I think the people take the songs where they want to take them. I throw them out there, and it doesn’t matter that I wrote Landslide in 73 and have been singing it since then, which was two years before I joined Fleetwood Mac.

Whenever I sing that song I remember clearly writing that song while I was sitting in the house in Aspen and wondering whether I was going to give Lindsey [Buckingham] and the music another chance, or whether I was just going to stay in Aspen and follow my own music career there.

So whenever I sing that song I can just close my eyes and be taken back to looking out that window and seeing the Rocky Mountains. I’m able to then sing the song with that in mind.


You mentioned Lindsey before. People have said that while you have worked with other writers and producers, like Sheryl Crow for example, that he still brings the best out of you. Despite whatever else that has happened between you, in a working relationship you can still do it even today.

Yes, that’s fair.
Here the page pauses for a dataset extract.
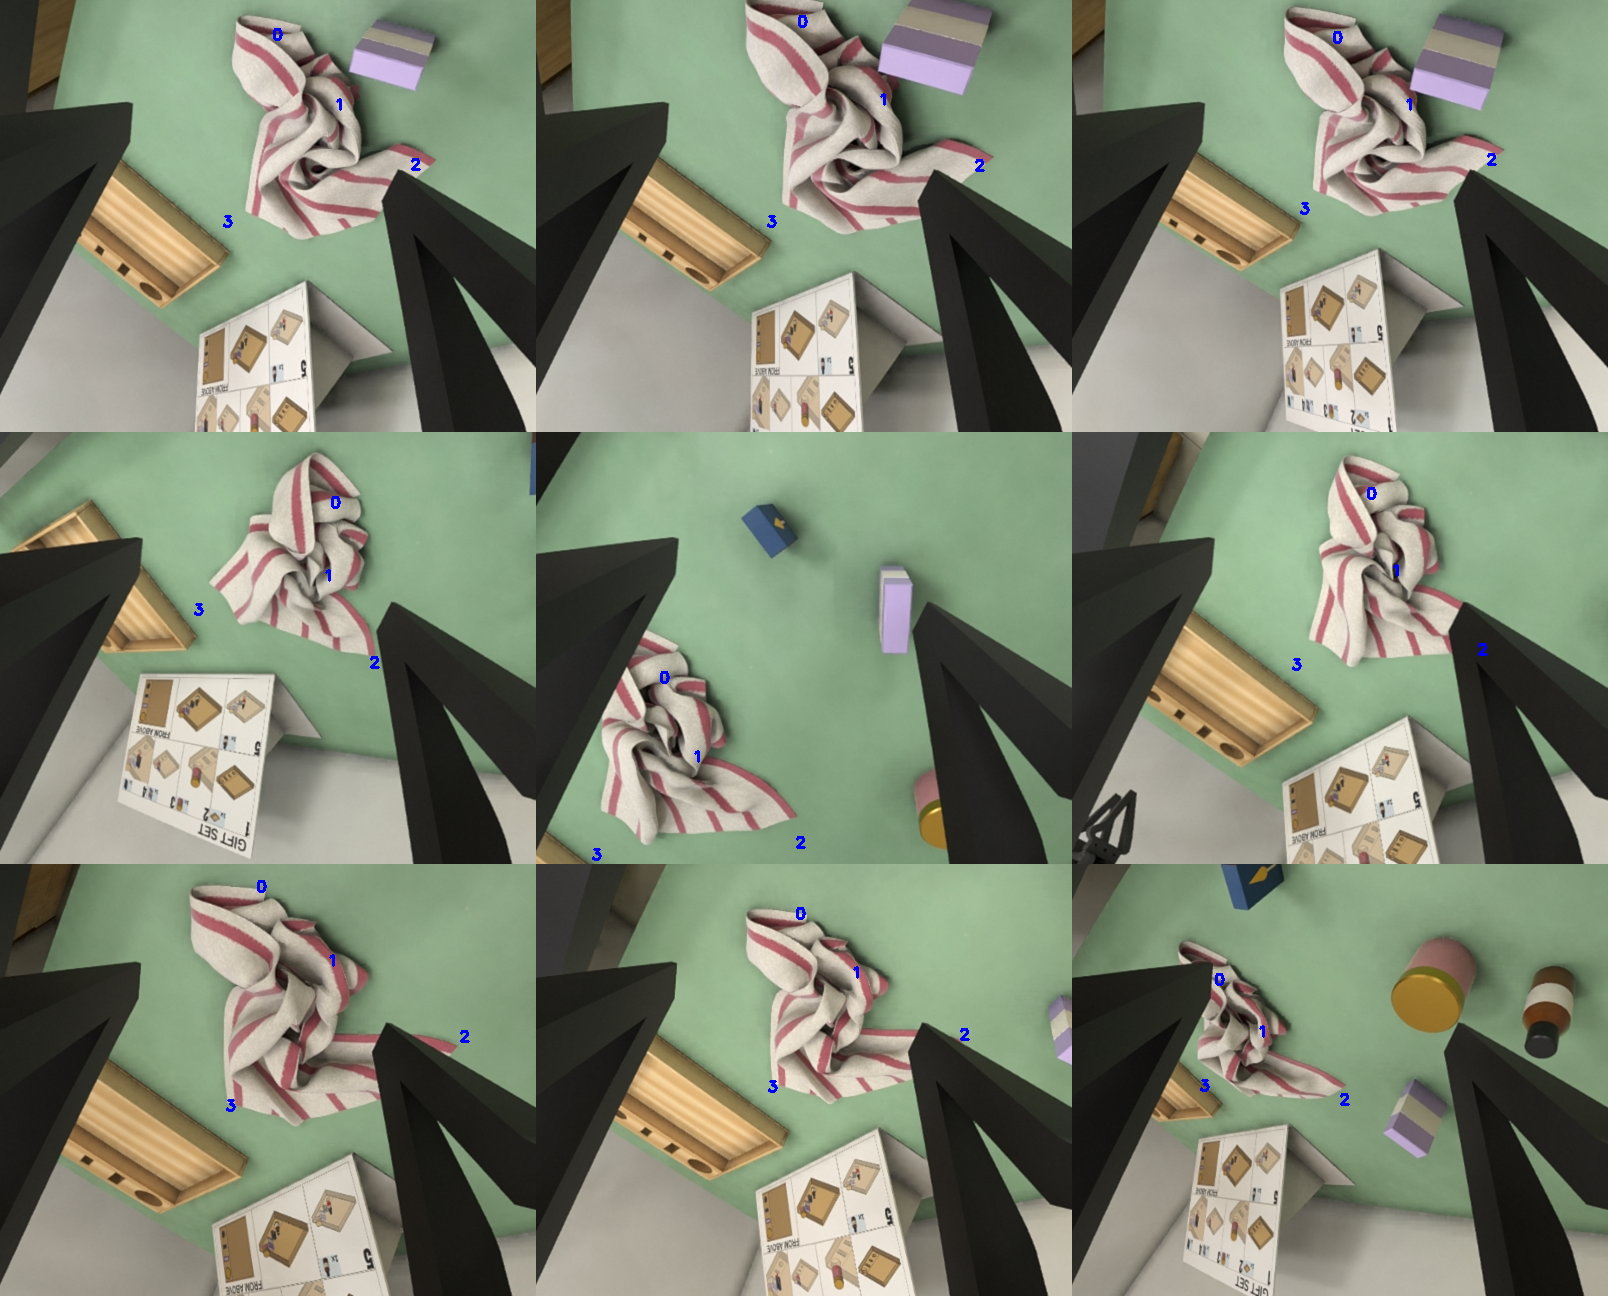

I have a lot of respect for his ability to take one of my songs and … I’m not the best musician in the world so if I sit down at the piano and play Sara for example it is very, very simple. And very, very long. Someone like Lindsey can take a 15 minute song and – much to my horror – edit it down to seven minutes then makes it build and arrange it. That blows my mind because that is something that I can never do.

So we have a great relationship when it comes to making our music.

And where does the Mac thing sit now?

We just finished 135 shows not quite two years ago but when I go home after this tour I am going to take October and November off, and we are discussing whether Fleetwood Mac wants to tour next year. It’s 50:50 there and it's just down to what we decide over the next few months.

We had a meeting right before I left and it looks good. Its good for me to keep the both going because it's fun and they are very different. Never a boring moment if you have both. I’ve had the both since 1980 so I run back and forth between the two.


In the last year I have written a lot about Walter Reed Hospital and the soldiers, and the metamorphosis of Fleetwood Mac, and of course Lindsey and I write about each other constantly because even though it has been 300 years since we broke up – and he has a wife and three kids – we feel totally right about each other.

So we will always be that amazing inspiration for each other, because we will always be mad at each other is some shape or form, and that makes for good material for songs.

Can’t live with him and…

Exactly. The love-hate things stands as a beacon for writers, and for both of us.


We are delighted you make the effort to dress up. It was 1980 the last time you were in New Zealand. I guess you remember that.

The big Fleetwood Mac fight. It has become a thing of mythology that night. I remember it quite well because Lindsey and I got into a fight at the end of the show when I was singing during one of his solos and he threw his guitar at me. He didn’t hit me because I ducked and it missed me. The song ended and we went off stage. It was the only time in our whole existence we did not do an encore.

It was as unprofessional as Fleetwood Mac have ever been. Needless to say he was not forgiven for 10 years. We felt bad because so many people were there and had been bussed in from all over New Zealand. And for something that stupid to happen, we were so angry with him.

Is what kept Fleetwood Mac together was that anything could happen offstage and be difficult emotionally and personally, but when you got up under the lights you were there for the music and the show?

When you got on stage you were a professional and you rose above your private problems, so that was an unacceptable moment. It’s also something now that everybody knows about all over the world. The fight that went around the world.

You can’t do much in private in front of 60,000 people.

No, you can be loving and emotional and maybe even angry – but you can’t let it become what is going on between you.